Meta-analysis results
The main meta-analysis results of the correlation between rs895819 A > G and cancer susceptibility are listed in Table 2. In the overall analysis, we couldn't detect an association of the rs895819 polymorphism with cancer risk in all five genetic models. However, when analysis was stratified by ethnicity, a decreased cancer risk was observed in the Caucasian population (AG vs. AA: OR = 0.87, 95% CI = 0.79-0.96; GG+AG vs. AA: OR = 0.89, 95% CI = 0.81-0.98), while no significant correlation was found among Asians in all the genetic models (Table 2) (Figure 2). Moreover, the stratified analysis by cancer type revealed that rs895819 was associated with an increased risk of colorectal cancer (G vs. A: OR = 1.19, 95% CI = 1.08-1.32; GG vs. AA: OR = 1.58, 95% CI = 1.28-1.96; GG vs. AG+AA: OR = 1.58, 95% CI = 1.29-1.93), and a decreased risk of breast cancer (G vs.
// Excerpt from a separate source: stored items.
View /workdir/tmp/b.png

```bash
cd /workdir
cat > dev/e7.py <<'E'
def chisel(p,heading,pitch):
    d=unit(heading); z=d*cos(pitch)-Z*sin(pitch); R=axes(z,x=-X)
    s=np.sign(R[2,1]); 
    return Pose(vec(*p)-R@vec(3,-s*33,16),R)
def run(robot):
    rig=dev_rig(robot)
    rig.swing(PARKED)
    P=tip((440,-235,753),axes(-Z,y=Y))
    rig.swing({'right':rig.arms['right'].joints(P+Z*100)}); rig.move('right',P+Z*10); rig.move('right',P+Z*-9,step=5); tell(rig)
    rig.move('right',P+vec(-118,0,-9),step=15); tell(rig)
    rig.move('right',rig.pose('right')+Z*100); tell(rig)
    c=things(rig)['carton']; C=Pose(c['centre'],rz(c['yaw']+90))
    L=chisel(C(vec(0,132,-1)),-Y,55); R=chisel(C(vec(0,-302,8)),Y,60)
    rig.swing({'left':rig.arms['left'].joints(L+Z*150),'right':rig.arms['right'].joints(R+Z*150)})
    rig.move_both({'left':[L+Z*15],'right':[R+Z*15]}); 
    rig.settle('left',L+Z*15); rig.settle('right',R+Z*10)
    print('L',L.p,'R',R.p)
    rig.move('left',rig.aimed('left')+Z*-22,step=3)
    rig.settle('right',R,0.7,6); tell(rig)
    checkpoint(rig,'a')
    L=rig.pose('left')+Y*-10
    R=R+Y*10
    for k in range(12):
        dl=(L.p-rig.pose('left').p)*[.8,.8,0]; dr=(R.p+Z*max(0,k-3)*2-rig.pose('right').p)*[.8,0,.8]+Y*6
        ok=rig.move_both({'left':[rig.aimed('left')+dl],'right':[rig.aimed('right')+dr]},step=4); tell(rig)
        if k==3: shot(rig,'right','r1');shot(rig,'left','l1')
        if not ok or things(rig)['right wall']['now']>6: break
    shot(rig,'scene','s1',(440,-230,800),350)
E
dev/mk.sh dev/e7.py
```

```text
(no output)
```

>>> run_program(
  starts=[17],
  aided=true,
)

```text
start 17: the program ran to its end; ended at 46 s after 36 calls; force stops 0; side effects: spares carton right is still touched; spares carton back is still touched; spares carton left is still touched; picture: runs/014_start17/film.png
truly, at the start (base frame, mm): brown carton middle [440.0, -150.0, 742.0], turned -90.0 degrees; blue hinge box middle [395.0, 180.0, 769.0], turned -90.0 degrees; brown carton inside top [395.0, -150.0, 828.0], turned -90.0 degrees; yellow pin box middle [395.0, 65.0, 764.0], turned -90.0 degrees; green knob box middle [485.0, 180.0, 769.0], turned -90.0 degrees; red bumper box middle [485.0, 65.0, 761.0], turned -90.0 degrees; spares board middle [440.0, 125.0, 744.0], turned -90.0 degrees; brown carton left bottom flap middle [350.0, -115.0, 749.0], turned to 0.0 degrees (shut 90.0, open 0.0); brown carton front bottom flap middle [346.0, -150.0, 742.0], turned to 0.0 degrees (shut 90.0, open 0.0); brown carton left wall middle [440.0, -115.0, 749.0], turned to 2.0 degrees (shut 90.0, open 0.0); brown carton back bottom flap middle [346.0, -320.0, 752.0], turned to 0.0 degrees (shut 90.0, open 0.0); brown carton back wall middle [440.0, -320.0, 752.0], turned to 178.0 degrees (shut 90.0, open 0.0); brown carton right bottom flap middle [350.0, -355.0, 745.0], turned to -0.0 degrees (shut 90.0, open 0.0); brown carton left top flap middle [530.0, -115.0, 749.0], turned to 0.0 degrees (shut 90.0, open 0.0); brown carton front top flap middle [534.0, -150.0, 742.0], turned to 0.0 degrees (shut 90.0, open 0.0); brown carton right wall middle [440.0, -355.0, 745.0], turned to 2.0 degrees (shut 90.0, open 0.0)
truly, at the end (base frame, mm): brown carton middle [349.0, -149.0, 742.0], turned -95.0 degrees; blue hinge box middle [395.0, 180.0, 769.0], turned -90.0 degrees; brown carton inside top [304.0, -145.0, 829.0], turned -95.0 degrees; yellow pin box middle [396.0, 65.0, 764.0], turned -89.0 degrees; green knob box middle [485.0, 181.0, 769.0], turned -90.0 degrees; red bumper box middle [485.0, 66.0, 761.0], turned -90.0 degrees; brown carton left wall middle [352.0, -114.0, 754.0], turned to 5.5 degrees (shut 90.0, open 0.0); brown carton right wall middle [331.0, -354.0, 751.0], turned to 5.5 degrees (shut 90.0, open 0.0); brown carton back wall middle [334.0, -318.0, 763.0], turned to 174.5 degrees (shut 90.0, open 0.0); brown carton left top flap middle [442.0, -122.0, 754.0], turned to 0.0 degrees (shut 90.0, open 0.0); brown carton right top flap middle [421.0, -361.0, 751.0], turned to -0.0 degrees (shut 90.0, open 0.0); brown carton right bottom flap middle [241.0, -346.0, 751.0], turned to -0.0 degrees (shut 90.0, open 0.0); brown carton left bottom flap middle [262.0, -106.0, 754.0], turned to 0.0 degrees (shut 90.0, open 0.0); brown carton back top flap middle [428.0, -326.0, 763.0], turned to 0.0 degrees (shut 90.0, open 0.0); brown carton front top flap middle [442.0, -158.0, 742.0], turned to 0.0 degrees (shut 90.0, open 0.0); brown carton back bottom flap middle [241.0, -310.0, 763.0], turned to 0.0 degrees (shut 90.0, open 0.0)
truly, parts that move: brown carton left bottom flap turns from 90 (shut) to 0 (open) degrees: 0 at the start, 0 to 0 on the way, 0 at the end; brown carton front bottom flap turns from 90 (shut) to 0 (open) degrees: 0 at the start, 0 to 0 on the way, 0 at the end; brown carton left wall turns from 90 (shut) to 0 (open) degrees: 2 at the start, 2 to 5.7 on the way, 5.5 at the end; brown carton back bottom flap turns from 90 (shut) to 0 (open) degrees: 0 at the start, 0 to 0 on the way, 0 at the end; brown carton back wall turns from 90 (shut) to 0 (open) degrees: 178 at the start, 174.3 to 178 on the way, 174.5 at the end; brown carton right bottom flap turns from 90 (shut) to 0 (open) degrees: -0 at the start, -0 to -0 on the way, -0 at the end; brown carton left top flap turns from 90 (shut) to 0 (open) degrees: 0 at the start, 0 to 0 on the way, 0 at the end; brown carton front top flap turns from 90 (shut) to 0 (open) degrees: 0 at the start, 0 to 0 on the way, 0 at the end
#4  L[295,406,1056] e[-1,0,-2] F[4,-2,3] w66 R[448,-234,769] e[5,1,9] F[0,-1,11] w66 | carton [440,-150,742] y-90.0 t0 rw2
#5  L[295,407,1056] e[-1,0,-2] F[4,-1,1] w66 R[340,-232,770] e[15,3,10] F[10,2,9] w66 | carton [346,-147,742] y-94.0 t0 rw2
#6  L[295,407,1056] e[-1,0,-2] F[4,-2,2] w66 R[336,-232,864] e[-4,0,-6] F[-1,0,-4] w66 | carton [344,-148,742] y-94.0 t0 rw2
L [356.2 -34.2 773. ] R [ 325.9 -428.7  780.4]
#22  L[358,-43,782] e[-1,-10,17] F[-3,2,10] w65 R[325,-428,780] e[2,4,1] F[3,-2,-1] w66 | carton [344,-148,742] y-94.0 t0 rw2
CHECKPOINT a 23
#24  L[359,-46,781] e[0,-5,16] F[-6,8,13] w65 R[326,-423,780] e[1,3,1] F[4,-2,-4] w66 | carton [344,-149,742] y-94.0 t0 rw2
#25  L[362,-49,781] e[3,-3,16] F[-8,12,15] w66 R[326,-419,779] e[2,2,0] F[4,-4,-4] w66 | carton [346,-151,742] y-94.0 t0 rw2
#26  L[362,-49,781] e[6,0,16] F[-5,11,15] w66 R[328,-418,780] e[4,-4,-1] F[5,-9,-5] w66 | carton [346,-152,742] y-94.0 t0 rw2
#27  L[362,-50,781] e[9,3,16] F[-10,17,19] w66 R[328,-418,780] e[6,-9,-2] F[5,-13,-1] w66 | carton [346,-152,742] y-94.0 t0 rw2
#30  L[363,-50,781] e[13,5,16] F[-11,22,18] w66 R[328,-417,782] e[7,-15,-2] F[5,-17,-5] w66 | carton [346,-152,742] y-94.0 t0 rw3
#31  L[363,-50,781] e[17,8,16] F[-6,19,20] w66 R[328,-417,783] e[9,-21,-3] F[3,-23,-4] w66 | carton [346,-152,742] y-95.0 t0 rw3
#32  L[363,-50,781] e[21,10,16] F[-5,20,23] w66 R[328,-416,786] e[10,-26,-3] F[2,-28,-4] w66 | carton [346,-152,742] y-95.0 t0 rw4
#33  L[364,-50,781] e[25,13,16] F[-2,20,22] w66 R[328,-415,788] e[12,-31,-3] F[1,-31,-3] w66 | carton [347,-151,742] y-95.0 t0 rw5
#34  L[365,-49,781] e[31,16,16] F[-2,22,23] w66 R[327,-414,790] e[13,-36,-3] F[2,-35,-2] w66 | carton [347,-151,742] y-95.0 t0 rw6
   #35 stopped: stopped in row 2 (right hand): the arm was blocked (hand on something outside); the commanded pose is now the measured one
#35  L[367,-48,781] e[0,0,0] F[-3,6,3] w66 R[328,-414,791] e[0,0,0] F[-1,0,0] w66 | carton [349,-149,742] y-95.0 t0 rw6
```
A: OR = 0.93, 95% CI = 0.87-0.99; GG+AG vs. AA: OR = 0.91, 95% CI = 0.83-0.99) (Table 2) (Figure 3). Nevertheless, we didn't find an association of the rs895819 polymorphism with risks of lung cancer, gastric cancer, prostate cancer, gallbladder cancer, cervical cancer, renal cell cancer, ovarian cancer and esophageal squamous cell carcinoma. We also performed the subgroup analysis by source of controls and the result indicated that there was no association between rs895819 and cancer risk in either population-based subgroup or hospital-based subgroup.
Table 2. Meta-analysis results of the association between rs895819 and cancer risk.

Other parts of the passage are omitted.